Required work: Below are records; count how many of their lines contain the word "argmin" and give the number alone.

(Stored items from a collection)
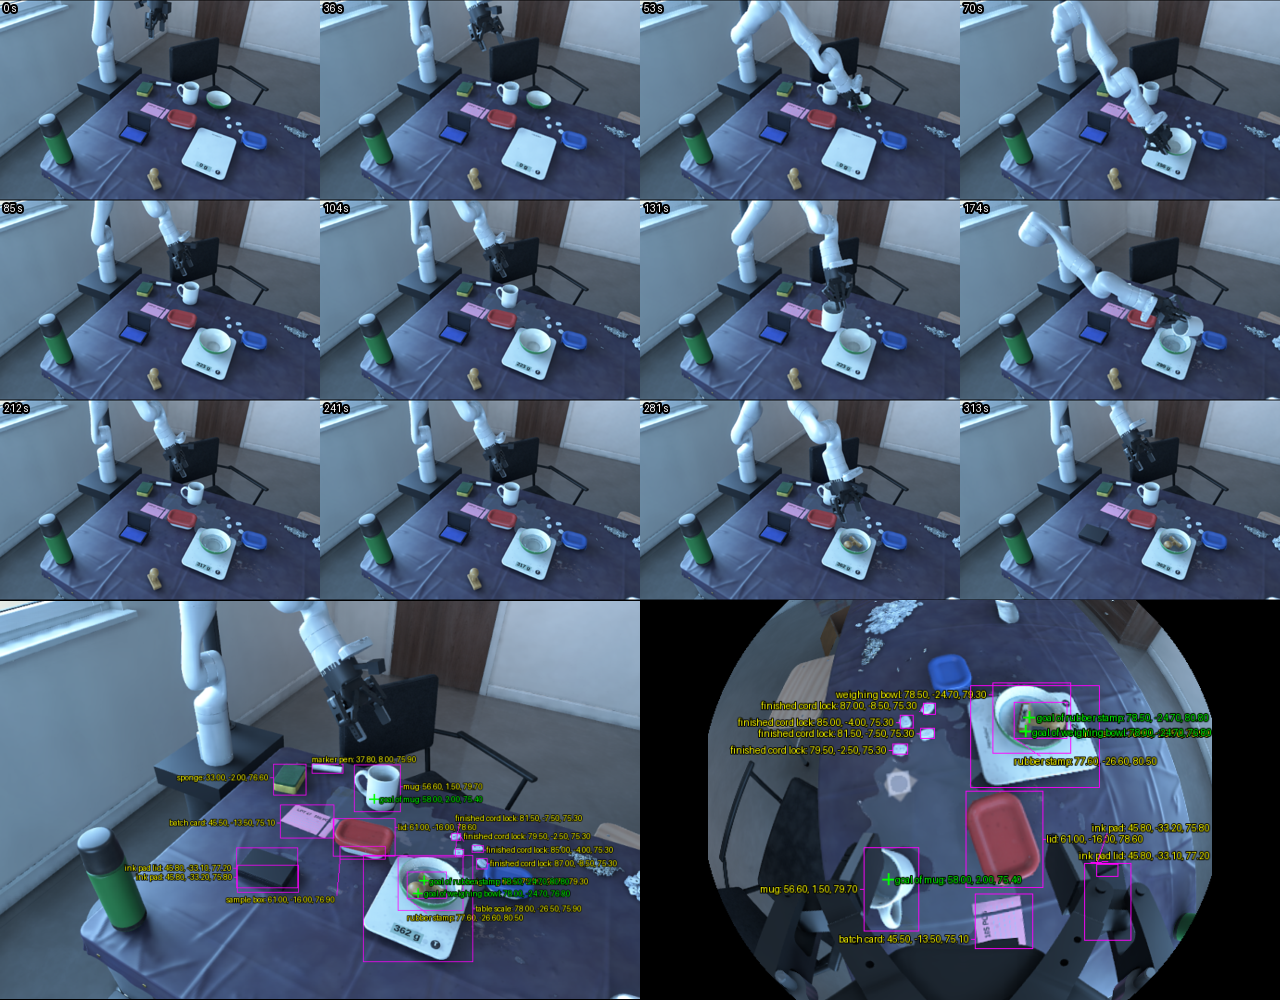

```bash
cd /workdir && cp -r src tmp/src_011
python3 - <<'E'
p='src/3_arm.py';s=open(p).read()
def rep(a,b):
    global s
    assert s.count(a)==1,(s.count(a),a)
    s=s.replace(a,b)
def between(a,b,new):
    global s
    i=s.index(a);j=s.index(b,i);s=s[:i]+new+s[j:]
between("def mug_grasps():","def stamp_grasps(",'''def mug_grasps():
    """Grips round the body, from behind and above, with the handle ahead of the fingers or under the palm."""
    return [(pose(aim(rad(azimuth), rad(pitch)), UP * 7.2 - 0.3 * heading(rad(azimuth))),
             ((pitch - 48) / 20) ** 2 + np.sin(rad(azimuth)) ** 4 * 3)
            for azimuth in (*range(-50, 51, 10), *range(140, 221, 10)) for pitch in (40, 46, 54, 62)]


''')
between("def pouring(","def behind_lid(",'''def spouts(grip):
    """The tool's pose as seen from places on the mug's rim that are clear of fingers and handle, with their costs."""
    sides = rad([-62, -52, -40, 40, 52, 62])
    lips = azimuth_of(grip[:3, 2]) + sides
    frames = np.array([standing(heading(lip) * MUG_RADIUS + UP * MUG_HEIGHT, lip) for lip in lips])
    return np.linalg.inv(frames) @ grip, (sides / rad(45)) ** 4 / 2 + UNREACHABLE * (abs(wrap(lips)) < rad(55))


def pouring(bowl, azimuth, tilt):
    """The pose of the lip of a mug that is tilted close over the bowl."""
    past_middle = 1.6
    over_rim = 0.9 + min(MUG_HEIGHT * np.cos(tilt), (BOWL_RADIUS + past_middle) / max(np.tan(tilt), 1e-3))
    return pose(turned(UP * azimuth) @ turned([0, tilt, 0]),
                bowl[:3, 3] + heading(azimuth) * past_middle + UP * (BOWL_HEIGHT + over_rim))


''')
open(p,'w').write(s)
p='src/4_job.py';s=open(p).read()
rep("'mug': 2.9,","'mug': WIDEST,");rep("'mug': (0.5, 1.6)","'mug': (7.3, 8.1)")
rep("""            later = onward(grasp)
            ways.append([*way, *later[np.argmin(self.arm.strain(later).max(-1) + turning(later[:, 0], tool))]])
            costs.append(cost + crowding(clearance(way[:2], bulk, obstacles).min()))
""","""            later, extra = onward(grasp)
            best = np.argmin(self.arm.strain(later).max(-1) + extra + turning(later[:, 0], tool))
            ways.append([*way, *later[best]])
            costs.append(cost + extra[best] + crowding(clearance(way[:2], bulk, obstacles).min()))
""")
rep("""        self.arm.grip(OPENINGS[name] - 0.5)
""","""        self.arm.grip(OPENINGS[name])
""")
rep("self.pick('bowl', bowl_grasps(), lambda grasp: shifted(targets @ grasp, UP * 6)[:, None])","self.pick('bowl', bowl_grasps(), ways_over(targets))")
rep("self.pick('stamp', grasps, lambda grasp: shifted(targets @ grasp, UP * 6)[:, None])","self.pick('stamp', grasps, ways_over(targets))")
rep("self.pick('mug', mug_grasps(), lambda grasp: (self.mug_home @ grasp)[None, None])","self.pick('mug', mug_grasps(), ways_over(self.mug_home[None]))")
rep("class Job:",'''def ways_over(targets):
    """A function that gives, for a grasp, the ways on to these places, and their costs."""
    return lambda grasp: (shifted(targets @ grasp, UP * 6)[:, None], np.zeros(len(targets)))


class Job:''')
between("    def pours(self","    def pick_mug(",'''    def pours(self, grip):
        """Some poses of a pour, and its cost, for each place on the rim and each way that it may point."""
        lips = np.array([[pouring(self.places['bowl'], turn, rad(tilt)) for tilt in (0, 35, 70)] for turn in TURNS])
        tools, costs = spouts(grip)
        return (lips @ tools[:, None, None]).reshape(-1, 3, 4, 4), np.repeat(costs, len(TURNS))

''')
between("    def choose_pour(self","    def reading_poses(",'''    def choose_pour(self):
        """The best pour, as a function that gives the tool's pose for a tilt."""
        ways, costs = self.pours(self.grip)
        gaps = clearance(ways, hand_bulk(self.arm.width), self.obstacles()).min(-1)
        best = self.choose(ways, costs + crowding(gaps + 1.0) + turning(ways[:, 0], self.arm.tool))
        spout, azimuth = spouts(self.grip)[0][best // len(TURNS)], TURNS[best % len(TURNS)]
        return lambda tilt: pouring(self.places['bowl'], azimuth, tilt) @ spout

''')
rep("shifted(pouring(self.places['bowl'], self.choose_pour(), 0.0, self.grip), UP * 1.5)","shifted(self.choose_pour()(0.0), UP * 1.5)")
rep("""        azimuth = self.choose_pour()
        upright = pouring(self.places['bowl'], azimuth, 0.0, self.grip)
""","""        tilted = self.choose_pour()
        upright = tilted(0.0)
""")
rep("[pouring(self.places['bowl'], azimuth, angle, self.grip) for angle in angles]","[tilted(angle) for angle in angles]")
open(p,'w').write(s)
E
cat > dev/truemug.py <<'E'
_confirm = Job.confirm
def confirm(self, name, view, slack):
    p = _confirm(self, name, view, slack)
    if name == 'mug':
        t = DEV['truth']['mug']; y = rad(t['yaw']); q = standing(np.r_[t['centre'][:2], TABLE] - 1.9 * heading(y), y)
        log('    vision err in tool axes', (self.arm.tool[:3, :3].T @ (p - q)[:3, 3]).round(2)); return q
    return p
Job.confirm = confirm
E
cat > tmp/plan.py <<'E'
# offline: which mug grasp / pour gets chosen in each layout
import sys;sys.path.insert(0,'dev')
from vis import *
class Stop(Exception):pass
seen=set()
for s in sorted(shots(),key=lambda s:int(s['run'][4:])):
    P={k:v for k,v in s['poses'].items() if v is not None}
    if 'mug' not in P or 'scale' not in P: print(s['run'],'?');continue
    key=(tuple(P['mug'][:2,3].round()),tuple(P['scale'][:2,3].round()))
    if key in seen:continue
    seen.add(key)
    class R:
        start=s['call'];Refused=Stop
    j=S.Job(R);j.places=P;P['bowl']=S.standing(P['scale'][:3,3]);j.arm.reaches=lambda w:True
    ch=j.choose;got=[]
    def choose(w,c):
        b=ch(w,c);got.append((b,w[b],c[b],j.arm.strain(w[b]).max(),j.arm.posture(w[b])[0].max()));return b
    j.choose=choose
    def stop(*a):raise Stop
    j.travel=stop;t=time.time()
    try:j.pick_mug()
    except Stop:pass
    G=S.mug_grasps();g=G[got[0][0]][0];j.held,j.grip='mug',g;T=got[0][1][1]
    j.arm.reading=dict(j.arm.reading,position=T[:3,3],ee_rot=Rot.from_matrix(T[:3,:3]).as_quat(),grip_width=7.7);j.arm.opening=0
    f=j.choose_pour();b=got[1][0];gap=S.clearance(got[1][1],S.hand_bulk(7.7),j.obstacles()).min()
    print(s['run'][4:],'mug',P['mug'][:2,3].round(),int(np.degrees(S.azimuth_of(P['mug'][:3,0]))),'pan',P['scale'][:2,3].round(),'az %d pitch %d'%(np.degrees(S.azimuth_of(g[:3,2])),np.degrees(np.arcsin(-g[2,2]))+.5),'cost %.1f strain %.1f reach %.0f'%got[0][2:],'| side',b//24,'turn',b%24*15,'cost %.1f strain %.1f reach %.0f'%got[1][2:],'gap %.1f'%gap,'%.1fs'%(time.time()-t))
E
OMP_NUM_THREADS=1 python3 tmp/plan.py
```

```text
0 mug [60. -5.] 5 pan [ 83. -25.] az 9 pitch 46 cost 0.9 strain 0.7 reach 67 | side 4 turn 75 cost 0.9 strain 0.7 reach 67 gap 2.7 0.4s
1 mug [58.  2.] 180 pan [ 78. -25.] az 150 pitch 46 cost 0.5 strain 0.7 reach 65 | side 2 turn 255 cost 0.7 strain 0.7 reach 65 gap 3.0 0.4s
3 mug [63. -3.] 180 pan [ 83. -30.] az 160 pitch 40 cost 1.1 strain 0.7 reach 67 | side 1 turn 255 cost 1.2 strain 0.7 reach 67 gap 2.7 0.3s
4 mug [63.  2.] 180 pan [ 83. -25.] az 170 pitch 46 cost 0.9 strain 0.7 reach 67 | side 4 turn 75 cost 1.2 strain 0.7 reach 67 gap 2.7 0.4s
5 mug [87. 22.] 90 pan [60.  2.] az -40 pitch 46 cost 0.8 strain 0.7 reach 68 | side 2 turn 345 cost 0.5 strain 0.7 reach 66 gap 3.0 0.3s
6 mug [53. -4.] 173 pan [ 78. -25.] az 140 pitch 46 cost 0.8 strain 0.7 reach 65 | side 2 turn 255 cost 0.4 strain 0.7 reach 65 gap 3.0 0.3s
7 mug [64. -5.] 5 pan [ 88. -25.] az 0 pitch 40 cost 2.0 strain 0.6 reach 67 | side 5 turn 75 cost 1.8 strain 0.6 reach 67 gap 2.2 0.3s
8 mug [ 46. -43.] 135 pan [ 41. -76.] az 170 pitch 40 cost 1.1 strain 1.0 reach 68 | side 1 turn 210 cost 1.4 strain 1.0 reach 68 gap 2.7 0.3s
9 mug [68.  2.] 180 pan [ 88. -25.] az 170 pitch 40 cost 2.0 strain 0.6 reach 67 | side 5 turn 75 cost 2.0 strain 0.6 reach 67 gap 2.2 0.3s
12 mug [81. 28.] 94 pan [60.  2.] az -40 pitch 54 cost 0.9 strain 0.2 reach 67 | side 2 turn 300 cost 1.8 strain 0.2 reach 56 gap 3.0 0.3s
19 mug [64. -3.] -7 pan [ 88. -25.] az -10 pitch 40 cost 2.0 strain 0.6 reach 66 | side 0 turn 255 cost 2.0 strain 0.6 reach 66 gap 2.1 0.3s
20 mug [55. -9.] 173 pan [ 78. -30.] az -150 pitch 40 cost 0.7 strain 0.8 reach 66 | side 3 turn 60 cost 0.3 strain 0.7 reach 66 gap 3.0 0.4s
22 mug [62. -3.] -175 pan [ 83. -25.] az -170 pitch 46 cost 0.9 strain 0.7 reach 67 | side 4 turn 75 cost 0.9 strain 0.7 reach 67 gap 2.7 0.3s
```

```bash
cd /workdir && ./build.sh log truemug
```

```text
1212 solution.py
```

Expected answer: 2